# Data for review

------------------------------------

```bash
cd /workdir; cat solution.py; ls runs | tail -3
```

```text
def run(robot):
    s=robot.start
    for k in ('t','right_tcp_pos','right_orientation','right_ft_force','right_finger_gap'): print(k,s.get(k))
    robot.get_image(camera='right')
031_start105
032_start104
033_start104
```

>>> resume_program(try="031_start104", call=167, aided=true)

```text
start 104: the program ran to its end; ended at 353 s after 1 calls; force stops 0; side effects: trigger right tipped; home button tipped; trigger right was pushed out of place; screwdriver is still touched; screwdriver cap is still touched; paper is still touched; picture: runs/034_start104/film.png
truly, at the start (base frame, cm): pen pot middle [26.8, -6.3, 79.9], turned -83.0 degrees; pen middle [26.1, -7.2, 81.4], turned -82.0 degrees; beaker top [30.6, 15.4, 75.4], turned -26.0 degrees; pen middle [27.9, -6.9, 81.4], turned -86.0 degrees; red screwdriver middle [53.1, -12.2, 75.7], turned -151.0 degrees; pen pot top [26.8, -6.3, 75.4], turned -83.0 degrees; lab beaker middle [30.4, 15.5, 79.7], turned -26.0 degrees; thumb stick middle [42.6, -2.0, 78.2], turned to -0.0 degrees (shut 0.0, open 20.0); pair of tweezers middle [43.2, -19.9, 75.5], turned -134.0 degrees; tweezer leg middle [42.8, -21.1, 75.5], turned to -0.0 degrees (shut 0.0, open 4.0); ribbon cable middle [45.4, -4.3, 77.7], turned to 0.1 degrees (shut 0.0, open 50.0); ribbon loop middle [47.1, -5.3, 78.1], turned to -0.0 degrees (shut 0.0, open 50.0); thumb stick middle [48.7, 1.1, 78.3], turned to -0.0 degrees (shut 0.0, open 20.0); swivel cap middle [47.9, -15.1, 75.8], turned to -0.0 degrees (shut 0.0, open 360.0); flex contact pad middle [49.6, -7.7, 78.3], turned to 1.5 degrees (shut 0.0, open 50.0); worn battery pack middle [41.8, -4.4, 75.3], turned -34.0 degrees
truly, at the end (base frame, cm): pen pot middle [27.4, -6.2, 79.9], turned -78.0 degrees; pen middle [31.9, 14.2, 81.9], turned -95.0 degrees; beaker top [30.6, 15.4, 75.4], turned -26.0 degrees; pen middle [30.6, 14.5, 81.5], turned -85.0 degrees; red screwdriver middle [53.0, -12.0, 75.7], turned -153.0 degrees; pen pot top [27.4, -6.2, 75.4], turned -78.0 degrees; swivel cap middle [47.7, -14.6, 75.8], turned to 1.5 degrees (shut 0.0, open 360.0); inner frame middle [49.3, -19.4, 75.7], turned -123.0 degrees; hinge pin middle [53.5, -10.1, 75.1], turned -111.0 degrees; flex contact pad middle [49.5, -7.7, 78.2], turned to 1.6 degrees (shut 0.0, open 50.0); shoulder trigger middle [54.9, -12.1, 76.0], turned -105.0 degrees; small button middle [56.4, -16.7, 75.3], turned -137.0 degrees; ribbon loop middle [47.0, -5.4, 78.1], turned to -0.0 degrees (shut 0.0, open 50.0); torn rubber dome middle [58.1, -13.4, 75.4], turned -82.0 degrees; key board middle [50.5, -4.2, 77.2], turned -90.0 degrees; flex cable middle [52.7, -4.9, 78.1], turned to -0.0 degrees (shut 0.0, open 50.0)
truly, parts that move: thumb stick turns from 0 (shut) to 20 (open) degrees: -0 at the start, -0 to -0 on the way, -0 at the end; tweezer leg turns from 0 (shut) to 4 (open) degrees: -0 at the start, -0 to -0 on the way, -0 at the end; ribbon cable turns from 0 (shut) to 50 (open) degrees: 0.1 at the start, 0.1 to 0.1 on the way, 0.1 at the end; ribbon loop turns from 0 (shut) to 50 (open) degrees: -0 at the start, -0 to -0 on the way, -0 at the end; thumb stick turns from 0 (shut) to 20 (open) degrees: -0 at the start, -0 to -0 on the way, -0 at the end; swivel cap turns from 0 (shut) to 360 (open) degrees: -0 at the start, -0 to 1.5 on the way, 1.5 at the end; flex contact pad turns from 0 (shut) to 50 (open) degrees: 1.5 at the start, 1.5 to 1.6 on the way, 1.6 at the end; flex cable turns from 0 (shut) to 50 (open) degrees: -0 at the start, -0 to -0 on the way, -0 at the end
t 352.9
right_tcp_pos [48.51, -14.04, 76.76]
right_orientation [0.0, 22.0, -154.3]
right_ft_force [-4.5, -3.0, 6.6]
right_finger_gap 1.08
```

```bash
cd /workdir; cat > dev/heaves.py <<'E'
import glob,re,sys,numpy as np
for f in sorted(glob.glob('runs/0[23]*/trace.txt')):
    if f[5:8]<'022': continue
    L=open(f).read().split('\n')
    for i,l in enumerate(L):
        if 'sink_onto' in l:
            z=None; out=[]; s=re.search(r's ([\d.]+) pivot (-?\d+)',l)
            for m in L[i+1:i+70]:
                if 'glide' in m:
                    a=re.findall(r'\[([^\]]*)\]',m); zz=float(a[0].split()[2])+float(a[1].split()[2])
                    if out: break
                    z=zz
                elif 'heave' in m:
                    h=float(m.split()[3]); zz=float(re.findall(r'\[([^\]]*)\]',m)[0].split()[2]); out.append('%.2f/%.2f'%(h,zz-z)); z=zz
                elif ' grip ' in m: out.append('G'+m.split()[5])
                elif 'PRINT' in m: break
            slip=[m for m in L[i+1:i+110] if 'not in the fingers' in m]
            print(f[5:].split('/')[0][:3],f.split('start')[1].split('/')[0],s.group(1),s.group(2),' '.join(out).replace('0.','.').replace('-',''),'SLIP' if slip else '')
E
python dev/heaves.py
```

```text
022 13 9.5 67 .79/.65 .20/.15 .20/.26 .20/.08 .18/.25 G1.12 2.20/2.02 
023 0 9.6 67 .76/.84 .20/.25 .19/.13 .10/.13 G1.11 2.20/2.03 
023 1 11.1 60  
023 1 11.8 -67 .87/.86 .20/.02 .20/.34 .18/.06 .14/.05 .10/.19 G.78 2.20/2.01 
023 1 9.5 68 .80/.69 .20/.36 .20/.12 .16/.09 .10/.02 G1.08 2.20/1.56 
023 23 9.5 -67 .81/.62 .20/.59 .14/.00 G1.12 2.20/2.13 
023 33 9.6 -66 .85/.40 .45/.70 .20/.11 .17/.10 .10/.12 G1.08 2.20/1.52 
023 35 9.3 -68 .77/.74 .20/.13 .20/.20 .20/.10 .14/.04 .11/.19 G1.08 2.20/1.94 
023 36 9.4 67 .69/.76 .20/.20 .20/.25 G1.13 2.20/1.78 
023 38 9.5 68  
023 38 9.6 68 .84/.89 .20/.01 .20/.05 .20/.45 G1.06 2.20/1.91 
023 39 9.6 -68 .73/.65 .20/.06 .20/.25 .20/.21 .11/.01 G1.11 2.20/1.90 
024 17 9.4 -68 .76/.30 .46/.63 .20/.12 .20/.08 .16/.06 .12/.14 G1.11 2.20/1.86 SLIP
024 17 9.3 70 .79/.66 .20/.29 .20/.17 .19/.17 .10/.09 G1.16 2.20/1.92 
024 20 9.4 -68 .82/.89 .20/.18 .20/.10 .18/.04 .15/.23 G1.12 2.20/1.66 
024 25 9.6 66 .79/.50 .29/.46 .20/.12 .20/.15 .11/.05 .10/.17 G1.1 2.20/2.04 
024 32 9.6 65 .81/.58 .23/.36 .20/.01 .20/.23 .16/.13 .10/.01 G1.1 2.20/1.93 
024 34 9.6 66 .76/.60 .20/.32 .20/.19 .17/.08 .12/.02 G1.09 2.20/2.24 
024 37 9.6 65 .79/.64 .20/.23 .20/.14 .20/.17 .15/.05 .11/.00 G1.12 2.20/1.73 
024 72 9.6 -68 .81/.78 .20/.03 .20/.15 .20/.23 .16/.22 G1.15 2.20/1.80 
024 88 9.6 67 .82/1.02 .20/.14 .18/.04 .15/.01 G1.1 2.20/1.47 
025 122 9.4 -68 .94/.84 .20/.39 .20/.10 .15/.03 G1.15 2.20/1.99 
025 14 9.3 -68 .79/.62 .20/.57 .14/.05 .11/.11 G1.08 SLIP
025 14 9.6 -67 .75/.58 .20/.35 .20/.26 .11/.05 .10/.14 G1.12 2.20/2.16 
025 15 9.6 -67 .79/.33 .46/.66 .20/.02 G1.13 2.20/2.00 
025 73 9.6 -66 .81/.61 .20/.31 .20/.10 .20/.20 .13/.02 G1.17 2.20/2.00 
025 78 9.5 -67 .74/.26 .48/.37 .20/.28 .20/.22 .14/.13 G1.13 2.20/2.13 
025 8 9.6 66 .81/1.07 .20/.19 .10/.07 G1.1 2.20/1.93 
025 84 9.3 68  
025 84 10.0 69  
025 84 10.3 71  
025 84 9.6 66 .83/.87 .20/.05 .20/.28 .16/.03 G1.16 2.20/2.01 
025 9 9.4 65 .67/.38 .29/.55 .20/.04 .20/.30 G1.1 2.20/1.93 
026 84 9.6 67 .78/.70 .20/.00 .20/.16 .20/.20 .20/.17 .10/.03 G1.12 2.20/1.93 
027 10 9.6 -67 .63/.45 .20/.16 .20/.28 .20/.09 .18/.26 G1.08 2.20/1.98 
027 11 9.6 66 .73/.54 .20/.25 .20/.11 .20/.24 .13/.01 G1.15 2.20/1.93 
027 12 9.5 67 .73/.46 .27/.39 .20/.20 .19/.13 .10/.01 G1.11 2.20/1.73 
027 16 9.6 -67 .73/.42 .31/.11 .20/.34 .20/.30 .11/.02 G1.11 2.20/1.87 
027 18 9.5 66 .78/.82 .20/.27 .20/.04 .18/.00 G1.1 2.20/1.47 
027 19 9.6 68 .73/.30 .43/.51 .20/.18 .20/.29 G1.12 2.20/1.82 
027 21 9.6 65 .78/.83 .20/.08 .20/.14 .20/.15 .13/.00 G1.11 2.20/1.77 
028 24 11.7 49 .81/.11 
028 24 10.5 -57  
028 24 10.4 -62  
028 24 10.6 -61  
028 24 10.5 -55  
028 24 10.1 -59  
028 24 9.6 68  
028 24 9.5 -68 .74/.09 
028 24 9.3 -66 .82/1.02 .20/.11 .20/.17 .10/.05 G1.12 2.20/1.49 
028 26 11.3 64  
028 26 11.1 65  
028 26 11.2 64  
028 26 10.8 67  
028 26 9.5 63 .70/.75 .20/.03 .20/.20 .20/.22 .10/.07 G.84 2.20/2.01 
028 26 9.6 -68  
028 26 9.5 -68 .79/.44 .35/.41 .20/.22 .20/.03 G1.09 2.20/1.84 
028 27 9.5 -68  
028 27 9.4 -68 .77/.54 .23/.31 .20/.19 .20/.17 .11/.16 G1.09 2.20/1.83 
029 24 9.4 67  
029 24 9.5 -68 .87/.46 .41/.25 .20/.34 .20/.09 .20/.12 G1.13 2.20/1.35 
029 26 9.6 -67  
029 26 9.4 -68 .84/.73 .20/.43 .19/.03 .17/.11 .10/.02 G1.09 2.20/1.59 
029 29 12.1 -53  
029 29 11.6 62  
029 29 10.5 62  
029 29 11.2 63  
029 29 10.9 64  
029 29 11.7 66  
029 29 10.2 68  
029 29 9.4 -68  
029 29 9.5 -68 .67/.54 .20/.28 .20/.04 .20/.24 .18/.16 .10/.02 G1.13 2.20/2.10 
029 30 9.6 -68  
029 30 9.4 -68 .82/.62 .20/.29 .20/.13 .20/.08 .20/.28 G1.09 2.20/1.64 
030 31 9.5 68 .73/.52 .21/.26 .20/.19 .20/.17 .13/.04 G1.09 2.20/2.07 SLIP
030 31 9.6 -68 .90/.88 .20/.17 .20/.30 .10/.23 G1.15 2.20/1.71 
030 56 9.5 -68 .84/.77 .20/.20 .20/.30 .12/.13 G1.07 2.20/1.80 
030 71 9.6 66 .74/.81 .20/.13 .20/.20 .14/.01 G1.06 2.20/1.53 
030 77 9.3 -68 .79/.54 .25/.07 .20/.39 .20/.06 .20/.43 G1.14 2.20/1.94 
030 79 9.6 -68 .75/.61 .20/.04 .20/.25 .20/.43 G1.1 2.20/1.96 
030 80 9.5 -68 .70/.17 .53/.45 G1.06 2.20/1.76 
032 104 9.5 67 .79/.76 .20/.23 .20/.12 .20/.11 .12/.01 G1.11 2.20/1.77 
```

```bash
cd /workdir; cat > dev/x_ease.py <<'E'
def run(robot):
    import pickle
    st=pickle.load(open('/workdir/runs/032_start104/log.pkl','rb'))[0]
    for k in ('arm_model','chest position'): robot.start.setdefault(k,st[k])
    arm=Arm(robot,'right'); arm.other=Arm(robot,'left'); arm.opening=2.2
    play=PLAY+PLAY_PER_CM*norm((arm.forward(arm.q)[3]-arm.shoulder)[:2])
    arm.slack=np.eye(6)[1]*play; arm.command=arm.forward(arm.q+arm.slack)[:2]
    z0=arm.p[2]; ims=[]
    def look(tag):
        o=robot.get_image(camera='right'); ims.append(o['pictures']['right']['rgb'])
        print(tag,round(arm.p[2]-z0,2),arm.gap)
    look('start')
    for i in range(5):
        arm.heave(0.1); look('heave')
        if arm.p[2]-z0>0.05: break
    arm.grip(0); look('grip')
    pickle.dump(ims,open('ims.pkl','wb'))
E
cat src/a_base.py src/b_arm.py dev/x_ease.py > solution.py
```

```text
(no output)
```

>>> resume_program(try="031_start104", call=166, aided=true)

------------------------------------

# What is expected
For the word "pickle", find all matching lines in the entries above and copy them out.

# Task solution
    import pickle
    st=pickle.load(open('/workdir/runs/032_start104/log.pkl','rb'))[0]
    pickle.dump(ims,open('ims.pkl','wb'))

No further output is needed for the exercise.